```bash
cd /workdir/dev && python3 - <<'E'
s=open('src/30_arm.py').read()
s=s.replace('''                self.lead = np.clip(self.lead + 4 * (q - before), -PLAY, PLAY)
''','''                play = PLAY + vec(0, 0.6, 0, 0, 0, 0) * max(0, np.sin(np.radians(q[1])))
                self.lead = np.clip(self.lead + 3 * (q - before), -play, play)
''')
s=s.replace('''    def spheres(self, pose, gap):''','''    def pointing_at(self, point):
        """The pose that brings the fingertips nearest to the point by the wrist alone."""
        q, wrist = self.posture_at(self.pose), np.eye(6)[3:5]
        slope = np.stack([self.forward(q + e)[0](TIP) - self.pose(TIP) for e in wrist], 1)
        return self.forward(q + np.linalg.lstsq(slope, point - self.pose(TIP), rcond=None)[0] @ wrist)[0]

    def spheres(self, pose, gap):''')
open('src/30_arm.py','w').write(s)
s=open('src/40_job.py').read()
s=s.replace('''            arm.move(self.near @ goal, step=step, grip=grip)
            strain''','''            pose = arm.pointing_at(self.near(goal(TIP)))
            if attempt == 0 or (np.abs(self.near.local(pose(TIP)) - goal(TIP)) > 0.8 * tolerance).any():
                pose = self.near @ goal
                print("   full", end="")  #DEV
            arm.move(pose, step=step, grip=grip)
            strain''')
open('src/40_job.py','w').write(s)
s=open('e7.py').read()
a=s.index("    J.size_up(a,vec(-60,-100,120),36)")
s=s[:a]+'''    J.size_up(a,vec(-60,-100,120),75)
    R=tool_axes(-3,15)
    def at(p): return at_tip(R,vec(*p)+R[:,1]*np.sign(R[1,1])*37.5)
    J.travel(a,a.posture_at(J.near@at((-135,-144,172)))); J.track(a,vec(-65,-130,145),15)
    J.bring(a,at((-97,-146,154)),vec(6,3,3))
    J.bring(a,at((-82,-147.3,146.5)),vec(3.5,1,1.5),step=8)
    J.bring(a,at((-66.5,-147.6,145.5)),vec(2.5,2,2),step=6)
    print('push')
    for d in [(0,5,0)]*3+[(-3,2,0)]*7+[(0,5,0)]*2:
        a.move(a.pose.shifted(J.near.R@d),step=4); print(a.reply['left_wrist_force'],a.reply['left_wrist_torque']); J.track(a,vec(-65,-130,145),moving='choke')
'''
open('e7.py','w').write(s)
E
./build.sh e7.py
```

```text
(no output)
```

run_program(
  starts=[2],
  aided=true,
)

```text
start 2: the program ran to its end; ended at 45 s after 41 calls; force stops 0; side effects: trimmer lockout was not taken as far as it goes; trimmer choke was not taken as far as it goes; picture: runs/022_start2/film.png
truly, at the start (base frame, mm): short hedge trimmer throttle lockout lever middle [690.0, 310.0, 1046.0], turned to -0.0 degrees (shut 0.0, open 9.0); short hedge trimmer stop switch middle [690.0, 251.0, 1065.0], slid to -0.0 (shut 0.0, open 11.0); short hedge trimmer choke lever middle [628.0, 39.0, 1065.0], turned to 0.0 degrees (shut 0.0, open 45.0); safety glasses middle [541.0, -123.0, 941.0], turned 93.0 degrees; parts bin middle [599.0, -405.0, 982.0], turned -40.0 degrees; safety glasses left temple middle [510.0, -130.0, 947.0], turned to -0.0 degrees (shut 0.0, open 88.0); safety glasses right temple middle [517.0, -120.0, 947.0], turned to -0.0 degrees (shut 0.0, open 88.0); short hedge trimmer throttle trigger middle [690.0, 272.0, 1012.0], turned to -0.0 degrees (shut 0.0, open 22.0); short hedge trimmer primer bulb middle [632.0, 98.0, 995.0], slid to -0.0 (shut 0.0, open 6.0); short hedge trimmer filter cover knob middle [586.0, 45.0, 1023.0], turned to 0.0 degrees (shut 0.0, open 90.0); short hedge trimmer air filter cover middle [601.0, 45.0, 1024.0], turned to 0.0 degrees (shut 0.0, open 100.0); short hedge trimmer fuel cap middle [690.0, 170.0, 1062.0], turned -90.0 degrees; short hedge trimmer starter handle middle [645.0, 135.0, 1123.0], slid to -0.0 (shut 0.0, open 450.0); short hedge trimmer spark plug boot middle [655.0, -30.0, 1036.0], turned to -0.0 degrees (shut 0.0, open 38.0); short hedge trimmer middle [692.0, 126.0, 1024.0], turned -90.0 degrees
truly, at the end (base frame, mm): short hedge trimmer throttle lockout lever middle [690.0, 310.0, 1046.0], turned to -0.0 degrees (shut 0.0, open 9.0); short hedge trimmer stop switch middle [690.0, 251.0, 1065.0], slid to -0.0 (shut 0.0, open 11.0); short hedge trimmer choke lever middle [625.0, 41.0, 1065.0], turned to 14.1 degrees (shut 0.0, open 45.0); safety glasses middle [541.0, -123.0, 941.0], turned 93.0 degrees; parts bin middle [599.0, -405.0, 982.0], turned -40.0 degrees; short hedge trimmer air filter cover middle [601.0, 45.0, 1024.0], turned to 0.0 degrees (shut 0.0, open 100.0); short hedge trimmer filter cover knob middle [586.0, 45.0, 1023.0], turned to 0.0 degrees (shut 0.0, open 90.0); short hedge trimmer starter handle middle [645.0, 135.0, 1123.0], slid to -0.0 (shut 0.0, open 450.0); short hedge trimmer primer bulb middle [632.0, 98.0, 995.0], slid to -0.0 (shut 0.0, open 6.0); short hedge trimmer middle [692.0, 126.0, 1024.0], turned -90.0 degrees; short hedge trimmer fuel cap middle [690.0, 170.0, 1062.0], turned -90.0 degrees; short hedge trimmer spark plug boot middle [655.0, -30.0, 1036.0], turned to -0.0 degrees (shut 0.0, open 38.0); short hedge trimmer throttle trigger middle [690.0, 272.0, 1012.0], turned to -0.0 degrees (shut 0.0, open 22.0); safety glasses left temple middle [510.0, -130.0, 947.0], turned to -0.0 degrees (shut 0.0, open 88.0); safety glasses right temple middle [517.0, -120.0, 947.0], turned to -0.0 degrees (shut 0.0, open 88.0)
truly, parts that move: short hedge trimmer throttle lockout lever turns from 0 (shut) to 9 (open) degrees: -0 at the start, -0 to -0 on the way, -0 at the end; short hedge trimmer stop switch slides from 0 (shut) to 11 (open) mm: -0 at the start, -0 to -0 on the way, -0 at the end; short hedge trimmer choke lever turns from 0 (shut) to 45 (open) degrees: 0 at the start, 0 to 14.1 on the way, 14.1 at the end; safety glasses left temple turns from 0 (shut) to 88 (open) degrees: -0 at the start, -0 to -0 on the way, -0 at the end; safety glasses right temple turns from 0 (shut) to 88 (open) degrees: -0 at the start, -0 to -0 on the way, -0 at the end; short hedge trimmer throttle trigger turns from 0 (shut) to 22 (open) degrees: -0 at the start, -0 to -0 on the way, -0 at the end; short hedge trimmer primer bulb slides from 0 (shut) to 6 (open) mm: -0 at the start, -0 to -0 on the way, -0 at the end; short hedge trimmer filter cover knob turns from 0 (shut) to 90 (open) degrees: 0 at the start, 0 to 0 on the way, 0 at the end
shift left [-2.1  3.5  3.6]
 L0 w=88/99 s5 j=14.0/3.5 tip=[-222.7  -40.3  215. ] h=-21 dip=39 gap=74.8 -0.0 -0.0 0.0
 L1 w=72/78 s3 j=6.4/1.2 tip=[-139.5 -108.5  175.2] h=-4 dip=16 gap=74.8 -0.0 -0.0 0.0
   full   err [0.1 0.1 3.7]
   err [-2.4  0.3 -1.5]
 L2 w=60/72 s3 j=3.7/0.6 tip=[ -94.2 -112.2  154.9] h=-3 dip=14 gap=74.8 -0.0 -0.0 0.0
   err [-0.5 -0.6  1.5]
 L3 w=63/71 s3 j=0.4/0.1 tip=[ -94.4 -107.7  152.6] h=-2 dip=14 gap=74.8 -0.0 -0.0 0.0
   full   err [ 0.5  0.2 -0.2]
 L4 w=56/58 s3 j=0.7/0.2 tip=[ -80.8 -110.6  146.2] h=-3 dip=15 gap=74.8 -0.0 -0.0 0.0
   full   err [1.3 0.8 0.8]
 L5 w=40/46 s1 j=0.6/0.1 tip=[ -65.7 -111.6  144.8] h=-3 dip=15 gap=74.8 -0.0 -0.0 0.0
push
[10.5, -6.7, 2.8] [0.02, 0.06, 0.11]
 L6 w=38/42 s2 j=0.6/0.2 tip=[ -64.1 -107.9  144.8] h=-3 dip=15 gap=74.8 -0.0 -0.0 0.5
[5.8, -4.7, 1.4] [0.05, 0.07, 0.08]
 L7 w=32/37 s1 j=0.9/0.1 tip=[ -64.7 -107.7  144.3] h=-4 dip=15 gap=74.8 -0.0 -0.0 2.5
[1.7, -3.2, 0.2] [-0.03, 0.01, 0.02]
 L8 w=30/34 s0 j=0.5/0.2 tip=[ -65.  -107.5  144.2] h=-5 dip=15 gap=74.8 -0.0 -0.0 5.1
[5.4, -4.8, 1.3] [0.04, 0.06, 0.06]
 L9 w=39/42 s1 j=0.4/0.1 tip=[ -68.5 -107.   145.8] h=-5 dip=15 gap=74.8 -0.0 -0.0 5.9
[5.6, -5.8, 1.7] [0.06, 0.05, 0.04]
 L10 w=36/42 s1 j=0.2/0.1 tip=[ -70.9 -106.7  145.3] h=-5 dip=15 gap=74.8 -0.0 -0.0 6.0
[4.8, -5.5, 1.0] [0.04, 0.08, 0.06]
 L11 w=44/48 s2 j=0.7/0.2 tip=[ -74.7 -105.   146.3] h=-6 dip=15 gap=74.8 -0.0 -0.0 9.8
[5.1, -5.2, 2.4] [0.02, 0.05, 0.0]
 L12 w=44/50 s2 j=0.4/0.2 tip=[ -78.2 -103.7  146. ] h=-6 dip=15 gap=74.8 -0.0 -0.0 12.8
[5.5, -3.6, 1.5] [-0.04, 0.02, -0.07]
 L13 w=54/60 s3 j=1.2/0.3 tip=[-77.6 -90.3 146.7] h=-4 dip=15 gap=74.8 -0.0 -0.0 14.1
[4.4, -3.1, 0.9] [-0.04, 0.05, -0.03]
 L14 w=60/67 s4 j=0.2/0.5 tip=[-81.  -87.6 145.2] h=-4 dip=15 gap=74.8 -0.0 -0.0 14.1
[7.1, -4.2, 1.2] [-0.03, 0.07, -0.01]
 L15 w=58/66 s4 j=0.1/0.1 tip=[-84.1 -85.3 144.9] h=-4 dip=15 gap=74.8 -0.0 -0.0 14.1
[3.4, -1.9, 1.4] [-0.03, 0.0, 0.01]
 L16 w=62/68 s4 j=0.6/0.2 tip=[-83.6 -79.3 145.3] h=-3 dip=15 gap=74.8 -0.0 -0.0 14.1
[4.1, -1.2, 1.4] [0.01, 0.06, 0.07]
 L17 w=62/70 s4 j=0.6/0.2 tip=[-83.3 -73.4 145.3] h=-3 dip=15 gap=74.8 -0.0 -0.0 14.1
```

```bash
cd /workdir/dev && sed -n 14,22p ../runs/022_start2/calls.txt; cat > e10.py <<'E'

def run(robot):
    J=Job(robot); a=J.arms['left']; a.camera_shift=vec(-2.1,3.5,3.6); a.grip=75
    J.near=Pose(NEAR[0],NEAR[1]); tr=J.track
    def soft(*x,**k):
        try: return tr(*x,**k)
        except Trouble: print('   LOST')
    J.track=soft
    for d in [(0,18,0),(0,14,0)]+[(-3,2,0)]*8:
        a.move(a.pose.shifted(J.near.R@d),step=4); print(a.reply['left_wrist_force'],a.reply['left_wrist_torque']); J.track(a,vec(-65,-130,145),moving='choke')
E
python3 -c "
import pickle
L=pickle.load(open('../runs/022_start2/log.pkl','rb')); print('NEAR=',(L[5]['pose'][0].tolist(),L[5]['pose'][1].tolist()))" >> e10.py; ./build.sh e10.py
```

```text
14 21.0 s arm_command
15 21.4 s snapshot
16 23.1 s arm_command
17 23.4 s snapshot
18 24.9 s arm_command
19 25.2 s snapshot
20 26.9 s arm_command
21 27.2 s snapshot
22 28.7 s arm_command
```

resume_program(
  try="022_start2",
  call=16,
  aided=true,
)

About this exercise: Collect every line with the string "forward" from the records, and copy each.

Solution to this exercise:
        slope = np.stack([self.forward(q + e)[0](TIP) - self.pose(TIP) for e in wrist], 1)
        return self.forward(q + np.linalg.lstsq(slope, point - self.pose(TIP), rcond=None)[0] @ wrist)[0]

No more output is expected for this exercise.